The 1970 Champion is now posted.
Would certainly be a little easier working this project if I weren’t nearly 3,000 miles away from the originals. So…can use all the help I can get with page sequencing/numbering.
In the case of the 1970 Champion and others, pages may not be sequenced exactly right. In general, pages which I had difficulty sequencing appear after the last known page number. Please look at them and let me know correct page numbers.

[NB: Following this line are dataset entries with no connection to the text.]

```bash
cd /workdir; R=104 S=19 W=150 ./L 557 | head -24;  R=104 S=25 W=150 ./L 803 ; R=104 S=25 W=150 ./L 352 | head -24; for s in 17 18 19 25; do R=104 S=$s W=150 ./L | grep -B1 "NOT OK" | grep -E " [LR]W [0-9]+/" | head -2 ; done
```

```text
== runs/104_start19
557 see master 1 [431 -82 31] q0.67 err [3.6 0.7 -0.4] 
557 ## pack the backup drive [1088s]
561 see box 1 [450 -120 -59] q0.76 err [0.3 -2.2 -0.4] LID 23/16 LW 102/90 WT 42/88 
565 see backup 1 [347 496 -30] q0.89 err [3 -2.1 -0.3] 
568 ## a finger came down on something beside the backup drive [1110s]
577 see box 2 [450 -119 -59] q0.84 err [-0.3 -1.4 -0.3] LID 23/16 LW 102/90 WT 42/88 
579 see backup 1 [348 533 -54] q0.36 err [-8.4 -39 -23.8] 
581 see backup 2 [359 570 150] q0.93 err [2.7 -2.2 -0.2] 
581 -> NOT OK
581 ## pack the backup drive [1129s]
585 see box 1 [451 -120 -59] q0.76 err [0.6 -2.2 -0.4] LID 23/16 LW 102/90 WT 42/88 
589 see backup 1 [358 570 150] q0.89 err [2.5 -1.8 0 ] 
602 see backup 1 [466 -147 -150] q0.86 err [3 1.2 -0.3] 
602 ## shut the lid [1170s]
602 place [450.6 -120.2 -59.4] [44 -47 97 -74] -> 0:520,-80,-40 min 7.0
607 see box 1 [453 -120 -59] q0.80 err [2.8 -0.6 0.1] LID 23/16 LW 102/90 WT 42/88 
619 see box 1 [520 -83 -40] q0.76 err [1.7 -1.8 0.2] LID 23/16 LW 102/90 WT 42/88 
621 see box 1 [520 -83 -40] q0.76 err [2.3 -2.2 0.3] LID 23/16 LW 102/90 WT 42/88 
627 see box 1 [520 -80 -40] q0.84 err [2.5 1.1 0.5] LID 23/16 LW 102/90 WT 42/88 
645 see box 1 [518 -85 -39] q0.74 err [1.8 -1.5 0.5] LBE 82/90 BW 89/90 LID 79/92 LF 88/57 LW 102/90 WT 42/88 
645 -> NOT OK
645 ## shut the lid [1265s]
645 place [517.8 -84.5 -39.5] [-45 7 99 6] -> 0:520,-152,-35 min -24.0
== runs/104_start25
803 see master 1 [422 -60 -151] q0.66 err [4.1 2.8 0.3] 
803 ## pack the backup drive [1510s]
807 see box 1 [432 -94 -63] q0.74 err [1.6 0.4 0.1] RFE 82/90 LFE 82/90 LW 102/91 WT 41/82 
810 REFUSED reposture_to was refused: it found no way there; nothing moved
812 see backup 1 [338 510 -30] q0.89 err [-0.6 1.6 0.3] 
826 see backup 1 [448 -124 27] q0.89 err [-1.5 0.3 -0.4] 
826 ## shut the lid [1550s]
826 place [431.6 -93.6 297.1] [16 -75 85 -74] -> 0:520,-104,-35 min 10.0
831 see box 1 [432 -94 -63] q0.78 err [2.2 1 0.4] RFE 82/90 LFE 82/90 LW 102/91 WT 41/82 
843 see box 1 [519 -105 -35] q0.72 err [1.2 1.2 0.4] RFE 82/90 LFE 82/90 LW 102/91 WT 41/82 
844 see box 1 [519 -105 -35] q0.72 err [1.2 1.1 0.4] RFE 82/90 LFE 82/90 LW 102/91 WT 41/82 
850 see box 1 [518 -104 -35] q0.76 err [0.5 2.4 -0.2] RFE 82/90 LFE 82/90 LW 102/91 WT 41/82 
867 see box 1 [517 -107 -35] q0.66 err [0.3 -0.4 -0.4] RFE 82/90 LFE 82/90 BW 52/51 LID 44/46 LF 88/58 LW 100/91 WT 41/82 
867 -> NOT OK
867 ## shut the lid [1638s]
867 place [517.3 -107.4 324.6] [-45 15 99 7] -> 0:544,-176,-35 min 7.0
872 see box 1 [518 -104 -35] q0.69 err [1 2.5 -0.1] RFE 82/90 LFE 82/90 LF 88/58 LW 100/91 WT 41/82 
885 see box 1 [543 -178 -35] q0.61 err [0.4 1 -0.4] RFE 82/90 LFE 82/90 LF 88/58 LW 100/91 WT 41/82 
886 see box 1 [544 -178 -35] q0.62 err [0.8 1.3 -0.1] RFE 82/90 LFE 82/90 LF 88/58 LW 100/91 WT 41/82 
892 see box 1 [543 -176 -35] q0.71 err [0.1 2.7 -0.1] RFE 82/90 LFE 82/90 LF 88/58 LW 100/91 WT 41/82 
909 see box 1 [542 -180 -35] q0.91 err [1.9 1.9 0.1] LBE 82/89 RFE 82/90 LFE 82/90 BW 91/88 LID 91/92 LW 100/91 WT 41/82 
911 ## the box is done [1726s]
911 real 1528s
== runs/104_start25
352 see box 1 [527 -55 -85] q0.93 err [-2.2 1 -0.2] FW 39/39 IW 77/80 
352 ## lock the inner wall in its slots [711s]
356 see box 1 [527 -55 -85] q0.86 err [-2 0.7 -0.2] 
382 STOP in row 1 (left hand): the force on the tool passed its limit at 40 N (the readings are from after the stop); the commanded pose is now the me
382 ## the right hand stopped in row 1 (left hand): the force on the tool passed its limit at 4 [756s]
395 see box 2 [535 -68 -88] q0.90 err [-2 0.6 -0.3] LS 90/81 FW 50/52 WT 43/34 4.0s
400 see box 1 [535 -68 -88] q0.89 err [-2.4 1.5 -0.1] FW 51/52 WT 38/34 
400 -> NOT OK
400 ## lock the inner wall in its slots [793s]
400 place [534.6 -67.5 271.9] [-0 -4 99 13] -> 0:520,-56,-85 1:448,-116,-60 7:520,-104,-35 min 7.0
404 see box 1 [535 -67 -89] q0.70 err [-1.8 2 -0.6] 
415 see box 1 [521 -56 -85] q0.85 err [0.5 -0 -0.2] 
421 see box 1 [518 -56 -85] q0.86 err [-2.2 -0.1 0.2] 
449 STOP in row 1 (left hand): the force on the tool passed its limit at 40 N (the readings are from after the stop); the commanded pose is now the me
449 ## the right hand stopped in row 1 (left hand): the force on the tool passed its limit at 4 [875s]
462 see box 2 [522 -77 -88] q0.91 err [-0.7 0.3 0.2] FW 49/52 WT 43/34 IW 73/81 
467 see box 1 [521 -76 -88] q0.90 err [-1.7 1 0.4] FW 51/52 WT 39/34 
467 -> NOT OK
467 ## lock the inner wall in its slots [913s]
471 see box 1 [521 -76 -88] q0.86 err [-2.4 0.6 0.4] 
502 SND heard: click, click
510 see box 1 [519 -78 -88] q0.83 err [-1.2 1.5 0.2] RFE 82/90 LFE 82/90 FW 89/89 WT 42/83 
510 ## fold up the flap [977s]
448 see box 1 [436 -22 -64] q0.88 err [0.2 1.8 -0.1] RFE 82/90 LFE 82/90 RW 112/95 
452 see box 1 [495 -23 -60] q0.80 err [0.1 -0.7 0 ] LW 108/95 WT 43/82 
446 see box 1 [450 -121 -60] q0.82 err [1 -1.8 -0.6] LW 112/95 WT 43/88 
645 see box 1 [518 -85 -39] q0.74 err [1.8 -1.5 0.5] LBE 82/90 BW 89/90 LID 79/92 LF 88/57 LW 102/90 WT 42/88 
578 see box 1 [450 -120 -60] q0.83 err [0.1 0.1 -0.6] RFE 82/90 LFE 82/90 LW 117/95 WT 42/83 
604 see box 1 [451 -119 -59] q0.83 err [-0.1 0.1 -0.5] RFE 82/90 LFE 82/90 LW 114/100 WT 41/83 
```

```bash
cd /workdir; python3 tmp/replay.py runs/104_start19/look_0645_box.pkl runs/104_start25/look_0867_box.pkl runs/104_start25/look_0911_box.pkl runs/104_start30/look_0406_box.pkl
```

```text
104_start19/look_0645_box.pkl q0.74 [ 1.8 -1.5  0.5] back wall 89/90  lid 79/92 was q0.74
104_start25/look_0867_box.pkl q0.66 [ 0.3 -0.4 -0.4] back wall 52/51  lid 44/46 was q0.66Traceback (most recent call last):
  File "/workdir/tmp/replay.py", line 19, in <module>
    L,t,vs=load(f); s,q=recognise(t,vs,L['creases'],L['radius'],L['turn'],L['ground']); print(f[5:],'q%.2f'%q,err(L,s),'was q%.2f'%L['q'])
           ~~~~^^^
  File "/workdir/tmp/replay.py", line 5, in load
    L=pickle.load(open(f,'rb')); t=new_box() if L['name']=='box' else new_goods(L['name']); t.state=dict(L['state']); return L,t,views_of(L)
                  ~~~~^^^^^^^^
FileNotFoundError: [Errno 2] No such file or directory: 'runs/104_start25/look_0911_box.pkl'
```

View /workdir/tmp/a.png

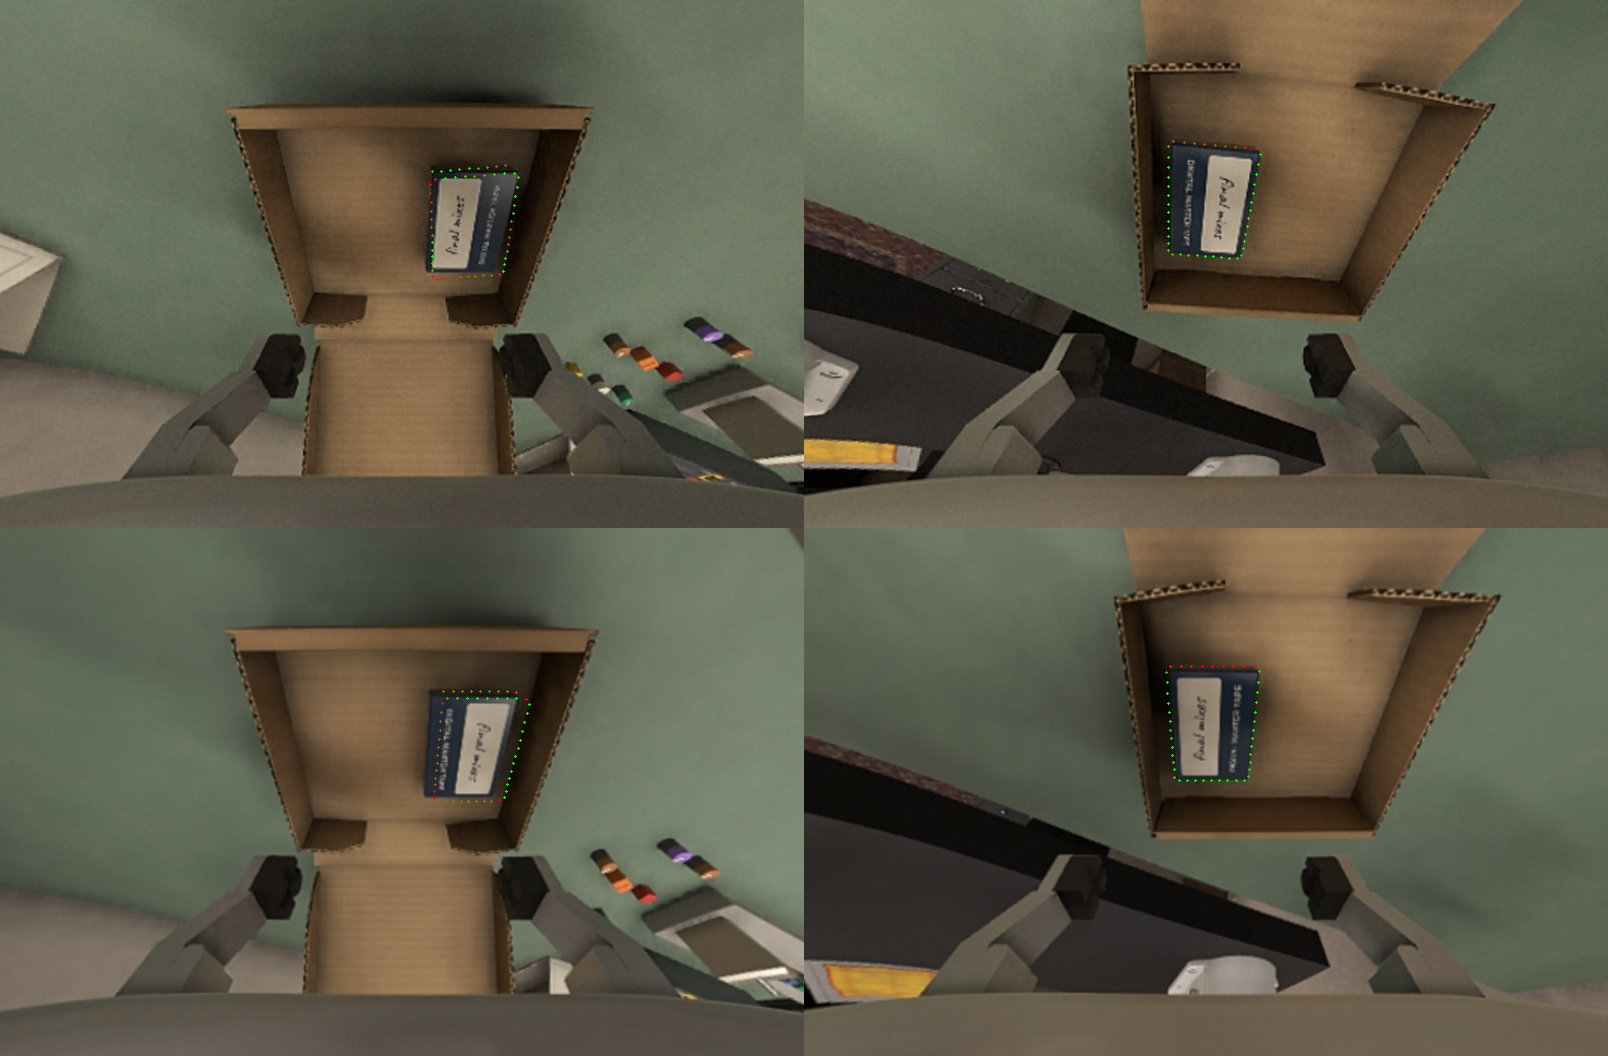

While preparing the files of the 1969 Champion for upload to this site, I came across the following article written by an unspecified author:
The halls of my teen-age years are empty now; my footsteps cut through the unfamiliar silence. I’ve known this building through many exciting years; and as I walk down this littered, well-worn path, scenes of my life run through my mind. Yes, I was fifteen years old–and I was scared. I saw this building sitting upon its throne looking like a giant with his mouth stretched wide open as if to swallow tender young sophomores. Slowly but surely, my fear subsided; strange faces had names, and some soon became a symbol of my new life. Then I was sixteen years old, and I knew it all! After all, I was a junior! I showed sophomores where to go because I knew my way around. The oceans of kids were familiar, but the sophomores were so young! A year passed, and I was seventeen years old; I felt that I was too mature for acting silly. As the senior year began, I kept pushing the future out of my mind. I was sure the Seniors of “69” were the greatest ever–and I meant it! Now, as I slowly pass the trophy case and see the white football jersey lettered with a purple “80”, I cry. As I walk down the rotunda I try not to look back. But as I reach the sidewalk, I slowly turn back to catch a last glimpse. In the corner of my eye I read “Central High School–Founded 1907.” I see that building, and it looks weary and tired; but that ageless twinkle is still there. How can I leave this school, this warm old friend, with its endless memories? New students will not arrive in the fall, but the building will not be forgotten. I’m going now, and the sun rolls behind a cloud–the wind seems to blow right through me and through the halls of that empty building, and it whispers the loneliest tune. I have grown up, and I can’t look back. The enormous crane, swinging down and crashing the building where precious memories were made, is one scene I could not bear to see. Change is inevitable, but my eyes are brimmed with tears–not so much tears of sadness, but tears of knowledge that students will no more attend classes here. Many kids have gone before me, and many will come soon–not here, but at a new school. Right now I am alone with my memories, for it is an end of an era in my life. I wipe my eyes, turn up my collar, and walk away from a friend.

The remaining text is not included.